I took a deep breath and started analysing the words that will now forever be etched into my mind: ‘LIFE JACKET UNDER YOUR SEAT’. There really is a limit to how many times you can read those five words without going insane.
I decided to try and find the longest word I could using those all-too-familiar letters. After about 30 minutes I settled on SLACKENED. Thrilling.
As time went on, I felt my mind begin to crack, my mood begin to shift and my dignity begin to evaporate. Does God exist? How did the universe begin? If a woman raw-dogs a flight but there’s nobody there to witness it, did it happen?Those were just a few questions that began to chew on my inner ear.
Hour two
It was becoming excruciating now. Who on EARTH thought this was a good idea? Yes, we should learn to put our phones down every once in a while, but this was ridiculous. Even my great-grandad didn’t raw-dog flights - he got to play sudoku at least.
My mood was deteriorating quickly, and the negative symptoms of my bad choices had begun.
Firstly, a painful ringing started in my ears. The more I tried to block it out, the worse it got. I thought this would be the worst of it, but I had no idea what was to come.
Hour three
Tinnitus still raging through my brain, other symptoms began to afflict me. I developed a major stomach ache - though this could have just been a combination of thirst or hunger seeing as both water and food were off limits.
The worst symptom, however, was pure inexplicable rage. I was furious at every single person who had the audacity to catch my eye, to walk past me, or even to simply exist.
I’ve been angry before but this was next level. I really felt like I was the red angry man in Inside Out - but on steroids.
Lasting symptoms of raw-dogging
Eventually I was informed that we were about to land, which was music to my ringing-filled ears. Unfortunately, there were no available runways at Gatwick, which meant our plane had to circle the sky for an extra 30 minutes before finally landing.
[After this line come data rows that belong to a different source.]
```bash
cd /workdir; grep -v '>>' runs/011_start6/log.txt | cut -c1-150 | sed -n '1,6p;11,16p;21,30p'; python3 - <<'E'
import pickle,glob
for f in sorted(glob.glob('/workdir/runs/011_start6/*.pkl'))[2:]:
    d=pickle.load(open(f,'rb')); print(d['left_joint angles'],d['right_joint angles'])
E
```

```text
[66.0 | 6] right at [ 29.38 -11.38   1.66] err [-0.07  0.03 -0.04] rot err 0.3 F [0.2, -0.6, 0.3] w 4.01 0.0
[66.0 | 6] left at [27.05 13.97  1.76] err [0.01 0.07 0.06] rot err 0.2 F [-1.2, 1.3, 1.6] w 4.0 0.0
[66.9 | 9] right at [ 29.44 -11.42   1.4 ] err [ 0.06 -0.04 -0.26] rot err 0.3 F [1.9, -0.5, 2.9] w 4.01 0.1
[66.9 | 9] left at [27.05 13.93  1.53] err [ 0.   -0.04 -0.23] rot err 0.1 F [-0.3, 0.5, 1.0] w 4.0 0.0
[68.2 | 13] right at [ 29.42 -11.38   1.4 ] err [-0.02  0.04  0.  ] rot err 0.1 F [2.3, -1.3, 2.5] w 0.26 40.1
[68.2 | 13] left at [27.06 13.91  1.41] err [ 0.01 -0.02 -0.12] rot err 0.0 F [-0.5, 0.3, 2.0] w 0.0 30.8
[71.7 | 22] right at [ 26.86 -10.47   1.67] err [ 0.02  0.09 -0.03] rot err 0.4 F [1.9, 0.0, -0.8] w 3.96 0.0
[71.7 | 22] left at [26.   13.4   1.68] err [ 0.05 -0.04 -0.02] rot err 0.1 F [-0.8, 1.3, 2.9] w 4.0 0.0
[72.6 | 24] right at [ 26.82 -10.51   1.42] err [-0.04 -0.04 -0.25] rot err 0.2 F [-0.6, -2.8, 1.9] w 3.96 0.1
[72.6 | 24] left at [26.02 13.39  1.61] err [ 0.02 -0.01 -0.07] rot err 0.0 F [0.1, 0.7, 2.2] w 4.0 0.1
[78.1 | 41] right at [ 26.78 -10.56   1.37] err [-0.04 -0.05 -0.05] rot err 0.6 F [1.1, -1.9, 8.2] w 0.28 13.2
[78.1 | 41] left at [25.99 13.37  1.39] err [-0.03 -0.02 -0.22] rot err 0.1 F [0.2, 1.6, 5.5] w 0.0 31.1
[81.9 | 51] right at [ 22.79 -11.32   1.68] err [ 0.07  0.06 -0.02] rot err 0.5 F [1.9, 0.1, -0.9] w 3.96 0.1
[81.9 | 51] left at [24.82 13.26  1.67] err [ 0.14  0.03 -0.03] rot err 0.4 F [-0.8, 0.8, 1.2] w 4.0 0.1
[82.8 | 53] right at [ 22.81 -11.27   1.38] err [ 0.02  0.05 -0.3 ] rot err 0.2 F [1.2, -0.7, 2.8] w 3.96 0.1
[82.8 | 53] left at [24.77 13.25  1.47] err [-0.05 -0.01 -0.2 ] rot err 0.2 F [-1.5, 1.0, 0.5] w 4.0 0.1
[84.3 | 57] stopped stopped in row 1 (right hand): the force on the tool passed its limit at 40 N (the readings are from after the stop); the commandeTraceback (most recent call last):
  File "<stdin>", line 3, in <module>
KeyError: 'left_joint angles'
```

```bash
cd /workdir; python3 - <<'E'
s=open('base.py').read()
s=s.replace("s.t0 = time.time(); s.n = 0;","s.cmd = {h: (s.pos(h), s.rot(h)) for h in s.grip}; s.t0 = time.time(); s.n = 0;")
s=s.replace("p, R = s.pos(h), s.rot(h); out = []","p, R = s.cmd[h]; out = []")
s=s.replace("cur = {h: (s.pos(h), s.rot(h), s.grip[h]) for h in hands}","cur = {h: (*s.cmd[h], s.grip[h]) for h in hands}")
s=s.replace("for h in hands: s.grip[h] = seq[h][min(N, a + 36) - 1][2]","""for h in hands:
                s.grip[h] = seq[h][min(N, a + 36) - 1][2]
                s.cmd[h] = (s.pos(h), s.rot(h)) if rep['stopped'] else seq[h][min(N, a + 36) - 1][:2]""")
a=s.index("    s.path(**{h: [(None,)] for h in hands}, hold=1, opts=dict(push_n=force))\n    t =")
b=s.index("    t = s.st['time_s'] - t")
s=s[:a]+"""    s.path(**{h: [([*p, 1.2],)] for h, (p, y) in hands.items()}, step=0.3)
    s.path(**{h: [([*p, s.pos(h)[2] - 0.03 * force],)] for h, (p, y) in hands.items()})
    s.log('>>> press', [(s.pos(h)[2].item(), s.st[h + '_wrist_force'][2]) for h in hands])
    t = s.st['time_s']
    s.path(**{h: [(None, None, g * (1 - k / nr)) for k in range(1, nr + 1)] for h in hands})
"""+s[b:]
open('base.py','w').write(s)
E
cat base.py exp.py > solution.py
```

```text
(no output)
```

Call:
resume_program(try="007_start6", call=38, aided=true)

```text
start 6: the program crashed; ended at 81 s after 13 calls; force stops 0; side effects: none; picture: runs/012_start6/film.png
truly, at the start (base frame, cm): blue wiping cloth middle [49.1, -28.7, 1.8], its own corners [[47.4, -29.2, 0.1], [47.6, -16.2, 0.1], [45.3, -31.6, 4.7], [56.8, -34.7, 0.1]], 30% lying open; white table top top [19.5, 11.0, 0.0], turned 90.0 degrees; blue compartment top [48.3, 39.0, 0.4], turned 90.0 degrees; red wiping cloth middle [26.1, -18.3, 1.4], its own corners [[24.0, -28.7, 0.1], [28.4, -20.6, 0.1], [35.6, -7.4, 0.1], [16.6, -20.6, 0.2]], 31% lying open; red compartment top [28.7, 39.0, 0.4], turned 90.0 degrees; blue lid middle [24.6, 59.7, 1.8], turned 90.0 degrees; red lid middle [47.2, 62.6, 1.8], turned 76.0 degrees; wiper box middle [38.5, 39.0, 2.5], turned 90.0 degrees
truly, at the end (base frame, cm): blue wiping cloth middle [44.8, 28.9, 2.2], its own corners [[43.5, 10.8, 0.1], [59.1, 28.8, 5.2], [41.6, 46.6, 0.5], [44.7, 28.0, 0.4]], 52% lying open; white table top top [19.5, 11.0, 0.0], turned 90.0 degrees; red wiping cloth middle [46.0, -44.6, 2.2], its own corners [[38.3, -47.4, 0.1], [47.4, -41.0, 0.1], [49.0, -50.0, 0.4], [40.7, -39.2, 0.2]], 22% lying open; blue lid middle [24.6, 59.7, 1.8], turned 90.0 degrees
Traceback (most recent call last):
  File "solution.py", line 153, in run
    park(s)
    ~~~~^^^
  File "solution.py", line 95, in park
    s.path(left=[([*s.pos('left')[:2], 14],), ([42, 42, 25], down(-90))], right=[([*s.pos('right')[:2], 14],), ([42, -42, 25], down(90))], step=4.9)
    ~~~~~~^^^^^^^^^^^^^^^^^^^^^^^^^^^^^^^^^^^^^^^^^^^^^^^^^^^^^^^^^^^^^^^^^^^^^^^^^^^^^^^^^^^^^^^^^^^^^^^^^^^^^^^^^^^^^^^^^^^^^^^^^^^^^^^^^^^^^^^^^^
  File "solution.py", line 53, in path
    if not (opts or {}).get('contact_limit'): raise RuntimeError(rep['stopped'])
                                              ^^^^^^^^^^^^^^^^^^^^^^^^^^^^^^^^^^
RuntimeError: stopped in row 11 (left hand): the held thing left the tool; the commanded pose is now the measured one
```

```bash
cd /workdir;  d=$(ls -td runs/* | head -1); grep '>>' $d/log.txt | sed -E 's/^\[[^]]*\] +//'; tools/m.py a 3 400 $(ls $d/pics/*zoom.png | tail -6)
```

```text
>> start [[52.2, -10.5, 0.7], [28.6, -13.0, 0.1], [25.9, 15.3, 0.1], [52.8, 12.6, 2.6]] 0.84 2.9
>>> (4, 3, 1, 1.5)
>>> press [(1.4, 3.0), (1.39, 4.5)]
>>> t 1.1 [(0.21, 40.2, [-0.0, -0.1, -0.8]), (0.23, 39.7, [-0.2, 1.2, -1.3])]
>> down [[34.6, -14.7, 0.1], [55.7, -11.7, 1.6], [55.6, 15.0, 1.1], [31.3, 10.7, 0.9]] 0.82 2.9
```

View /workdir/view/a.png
This news nearly broke me. I was tired, hungry and angry, and I wanted the pain to stop. I counted down the minutes and seconds until we finally hit the tarmac and I was allowed to be a normal person again. I thought this would end my pain - I couldn’t have been more wrong.
As I left the plane, dazed, furious, and delirious, I waited for my symptoms to subside. Eventually, the ringing in my ears stopped, and my stomach ache faded when I ate some food.
Unfortunately, nothing could be done to fix my mood. I left the airport and got on the train home - the minute I sat down, I burst into tears. Angry, salty tears.
I couldn’t put my anger into words, which made it worse. Why on EARTH did I just do that? The fury was by far the worst part of the entire experience, and the hardest symptom to shake off.
It’s been four days since I lost my raw-dogging virginity, and I’ve not quite been the same ever since. Safe to say that I'm never going to succumb to a TikTok buzzword trend ever again - but try it if you dare.